И хотите Вы или нет, я Вас уже взяла туда внутрь, куда беру все любимое, не успев рассмотреть, видя уже внутри. Вы — мой захват и улов, как сегодняшний остаток римского виадука с бьющей сквозь него зарею, который окунула внутрь вернее и вечнее, чем река Loing, в которую он вечно глядится.

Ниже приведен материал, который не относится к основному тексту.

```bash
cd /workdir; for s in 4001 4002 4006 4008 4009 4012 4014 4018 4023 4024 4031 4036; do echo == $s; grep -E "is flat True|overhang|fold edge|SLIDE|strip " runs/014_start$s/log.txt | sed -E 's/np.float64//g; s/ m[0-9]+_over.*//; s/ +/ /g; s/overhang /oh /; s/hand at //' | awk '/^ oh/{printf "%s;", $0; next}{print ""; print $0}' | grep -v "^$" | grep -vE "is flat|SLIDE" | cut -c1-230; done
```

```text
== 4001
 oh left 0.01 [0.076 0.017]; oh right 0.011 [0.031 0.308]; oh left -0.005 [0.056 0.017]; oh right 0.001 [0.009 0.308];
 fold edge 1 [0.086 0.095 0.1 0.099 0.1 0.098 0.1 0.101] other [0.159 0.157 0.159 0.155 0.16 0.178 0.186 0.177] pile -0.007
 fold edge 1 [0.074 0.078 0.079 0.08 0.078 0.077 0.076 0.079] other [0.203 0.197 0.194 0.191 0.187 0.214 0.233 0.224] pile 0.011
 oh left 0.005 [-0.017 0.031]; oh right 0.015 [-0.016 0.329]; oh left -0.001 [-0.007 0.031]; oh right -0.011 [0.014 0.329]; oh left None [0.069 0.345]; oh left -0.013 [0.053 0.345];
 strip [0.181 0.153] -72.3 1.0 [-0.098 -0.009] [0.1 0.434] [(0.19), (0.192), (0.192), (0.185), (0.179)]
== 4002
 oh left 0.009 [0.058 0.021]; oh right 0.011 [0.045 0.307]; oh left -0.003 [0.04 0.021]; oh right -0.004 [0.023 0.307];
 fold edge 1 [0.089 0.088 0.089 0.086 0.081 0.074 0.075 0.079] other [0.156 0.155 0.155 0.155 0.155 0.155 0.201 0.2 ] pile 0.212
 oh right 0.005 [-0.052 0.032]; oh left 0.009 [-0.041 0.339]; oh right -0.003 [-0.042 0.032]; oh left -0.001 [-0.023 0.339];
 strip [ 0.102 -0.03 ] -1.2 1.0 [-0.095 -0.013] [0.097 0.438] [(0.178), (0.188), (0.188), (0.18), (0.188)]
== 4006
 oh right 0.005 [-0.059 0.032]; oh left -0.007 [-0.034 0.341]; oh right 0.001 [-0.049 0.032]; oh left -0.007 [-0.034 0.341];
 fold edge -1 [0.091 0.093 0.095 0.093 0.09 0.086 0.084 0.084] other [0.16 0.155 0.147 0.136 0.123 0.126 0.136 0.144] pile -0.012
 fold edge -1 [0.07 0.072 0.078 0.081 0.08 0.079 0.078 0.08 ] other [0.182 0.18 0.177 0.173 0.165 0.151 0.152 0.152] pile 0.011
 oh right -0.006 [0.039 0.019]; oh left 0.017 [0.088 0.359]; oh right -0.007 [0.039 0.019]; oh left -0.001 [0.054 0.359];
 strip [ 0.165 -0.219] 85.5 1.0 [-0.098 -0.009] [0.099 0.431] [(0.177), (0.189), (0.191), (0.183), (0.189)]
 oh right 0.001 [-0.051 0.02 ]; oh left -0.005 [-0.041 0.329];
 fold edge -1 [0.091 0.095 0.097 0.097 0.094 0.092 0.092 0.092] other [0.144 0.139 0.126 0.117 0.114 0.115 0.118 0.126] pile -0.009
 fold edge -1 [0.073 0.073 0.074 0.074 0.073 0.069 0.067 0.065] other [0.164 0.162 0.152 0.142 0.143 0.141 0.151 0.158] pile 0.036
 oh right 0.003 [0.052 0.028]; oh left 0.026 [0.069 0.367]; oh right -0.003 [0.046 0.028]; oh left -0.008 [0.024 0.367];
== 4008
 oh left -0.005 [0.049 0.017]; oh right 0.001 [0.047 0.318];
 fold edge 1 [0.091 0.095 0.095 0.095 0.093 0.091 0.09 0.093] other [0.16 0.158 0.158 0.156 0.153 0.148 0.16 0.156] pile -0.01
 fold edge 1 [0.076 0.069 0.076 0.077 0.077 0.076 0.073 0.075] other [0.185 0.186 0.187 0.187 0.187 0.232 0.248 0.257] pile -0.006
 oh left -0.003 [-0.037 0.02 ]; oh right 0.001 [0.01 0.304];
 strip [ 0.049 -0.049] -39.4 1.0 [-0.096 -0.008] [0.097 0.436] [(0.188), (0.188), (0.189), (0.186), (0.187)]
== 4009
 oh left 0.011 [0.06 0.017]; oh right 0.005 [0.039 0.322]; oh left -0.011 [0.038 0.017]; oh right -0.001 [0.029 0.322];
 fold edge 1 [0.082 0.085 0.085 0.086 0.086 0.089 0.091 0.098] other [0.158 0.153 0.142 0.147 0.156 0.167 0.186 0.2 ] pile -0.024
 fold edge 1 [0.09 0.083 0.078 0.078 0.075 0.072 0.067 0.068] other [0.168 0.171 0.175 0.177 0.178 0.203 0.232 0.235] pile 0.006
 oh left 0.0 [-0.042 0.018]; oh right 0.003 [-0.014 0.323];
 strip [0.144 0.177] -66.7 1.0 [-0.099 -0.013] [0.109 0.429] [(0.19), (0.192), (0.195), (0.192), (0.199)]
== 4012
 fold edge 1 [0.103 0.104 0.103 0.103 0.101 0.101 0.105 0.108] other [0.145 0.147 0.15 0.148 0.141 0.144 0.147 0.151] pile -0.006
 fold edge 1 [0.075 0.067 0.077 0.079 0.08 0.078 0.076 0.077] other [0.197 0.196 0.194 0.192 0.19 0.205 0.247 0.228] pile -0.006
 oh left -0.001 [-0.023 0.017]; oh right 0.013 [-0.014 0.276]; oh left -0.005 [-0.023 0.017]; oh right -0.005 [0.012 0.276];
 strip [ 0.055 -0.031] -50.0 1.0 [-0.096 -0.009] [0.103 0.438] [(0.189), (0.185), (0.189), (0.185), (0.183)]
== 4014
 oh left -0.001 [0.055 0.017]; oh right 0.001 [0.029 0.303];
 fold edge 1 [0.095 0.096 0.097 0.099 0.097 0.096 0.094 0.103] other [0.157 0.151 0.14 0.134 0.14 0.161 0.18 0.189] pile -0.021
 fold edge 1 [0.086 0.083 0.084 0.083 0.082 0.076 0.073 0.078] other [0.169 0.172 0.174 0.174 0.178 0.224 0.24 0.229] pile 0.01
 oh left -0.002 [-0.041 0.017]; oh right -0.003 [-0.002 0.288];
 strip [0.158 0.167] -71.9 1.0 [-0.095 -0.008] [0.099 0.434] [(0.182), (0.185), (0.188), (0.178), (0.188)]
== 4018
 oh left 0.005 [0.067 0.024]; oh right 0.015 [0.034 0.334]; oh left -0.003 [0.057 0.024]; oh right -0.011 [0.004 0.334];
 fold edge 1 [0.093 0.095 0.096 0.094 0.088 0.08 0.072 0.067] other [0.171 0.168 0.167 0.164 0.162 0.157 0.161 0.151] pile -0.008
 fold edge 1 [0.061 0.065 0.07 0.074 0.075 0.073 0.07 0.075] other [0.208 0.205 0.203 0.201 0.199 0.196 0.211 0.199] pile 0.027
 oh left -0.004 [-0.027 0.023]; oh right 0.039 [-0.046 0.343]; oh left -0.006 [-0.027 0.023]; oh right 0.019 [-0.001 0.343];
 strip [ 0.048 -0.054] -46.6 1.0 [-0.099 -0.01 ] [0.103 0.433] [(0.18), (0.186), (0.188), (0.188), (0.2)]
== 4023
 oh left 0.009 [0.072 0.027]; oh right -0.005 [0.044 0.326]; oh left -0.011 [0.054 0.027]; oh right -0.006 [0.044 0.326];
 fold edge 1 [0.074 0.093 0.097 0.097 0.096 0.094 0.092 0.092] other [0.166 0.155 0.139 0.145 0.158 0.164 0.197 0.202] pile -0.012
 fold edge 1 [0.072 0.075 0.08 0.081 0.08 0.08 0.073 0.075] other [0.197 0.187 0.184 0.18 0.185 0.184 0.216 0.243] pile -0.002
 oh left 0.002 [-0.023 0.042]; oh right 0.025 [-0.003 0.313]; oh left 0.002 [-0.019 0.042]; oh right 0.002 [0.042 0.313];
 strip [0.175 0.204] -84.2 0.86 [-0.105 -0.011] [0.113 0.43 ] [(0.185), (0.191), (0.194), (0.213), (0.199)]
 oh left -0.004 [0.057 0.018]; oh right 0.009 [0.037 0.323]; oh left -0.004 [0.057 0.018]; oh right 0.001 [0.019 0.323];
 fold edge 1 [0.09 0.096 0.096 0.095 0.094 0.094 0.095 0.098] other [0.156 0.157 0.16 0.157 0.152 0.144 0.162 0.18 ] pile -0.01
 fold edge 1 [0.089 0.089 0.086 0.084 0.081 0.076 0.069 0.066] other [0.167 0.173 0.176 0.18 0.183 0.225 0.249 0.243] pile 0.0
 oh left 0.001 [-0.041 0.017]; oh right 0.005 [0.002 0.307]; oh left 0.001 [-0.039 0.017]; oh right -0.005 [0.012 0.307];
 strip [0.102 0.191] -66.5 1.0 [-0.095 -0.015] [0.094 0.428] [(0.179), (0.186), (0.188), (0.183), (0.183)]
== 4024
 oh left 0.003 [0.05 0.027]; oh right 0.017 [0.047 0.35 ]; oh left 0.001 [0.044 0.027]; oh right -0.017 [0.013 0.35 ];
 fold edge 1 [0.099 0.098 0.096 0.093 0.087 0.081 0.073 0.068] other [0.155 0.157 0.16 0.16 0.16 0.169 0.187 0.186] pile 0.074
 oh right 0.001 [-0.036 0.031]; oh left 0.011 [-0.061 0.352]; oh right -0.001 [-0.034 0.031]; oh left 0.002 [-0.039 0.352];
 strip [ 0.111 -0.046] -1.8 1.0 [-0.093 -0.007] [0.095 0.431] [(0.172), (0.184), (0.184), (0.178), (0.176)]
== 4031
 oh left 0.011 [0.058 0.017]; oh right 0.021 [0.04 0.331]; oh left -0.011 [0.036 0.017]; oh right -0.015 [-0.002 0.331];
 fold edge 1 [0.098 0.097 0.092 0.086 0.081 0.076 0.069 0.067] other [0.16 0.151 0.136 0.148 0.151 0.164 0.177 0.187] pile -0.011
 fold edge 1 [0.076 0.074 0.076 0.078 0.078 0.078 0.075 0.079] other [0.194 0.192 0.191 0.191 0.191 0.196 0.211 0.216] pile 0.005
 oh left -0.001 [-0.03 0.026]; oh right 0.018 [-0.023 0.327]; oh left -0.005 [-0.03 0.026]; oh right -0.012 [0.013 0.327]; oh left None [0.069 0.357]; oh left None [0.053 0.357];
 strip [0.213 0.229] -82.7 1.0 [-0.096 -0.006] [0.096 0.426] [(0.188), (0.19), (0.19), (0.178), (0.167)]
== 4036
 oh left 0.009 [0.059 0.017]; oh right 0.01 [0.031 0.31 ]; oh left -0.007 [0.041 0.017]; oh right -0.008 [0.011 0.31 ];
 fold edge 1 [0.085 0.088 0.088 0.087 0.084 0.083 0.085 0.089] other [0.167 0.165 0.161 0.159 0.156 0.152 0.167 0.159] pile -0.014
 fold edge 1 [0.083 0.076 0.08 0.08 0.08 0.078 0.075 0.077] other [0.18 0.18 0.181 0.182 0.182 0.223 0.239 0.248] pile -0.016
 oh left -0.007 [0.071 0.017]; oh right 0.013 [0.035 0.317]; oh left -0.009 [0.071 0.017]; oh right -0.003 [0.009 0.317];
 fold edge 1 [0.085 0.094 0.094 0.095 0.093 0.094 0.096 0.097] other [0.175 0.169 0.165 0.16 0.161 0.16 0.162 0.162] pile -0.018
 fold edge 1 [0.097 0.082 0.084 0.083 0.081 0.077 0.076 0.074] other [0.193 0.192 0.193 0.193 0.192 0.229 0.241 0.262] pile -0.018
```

Это мой захват — не иной. (В жизни, я может быть никогда не возьму Вашей руки, которая — вижу — будет от меня на пол-аршина расстояния, вполне достижима, так же достижима, как мундштук, который непрерывно беру в рот. Взять вещь — признать, что она вне тебя, и не «признать», а тем самым жестом — изъяты переместить в разряд внешних вещей. С этой руки-то все расставания и начинаются. Но, зная, что, может быть все-таки возьму — потому, что как же иначе дать? … хотя бы — почувствовать. <…>
— Приеду к Вам показаться. Дитя, мне показываться — не надо. И наперед Вам говорю — каким бы Вы ни были, когда войдете в мою дверь, — я все равно Вас буду любить, потому что уже люблю, потому что — уже случилось такое чудо — и дело только в степени боли — и чем лучше Вы будете — тем хуже будет — мне.
Я — годы — по-моему уже восемь лет — живу в абсолютном равнодушии, т. е. очень любя того и другого и третьего, делая для них всех все, что могу, потому что надо же, чтобы кто-нибудь делал, но без всякой личной радости — и боли: уезжают в Россию — провожаю, приходят в гости — угощаю.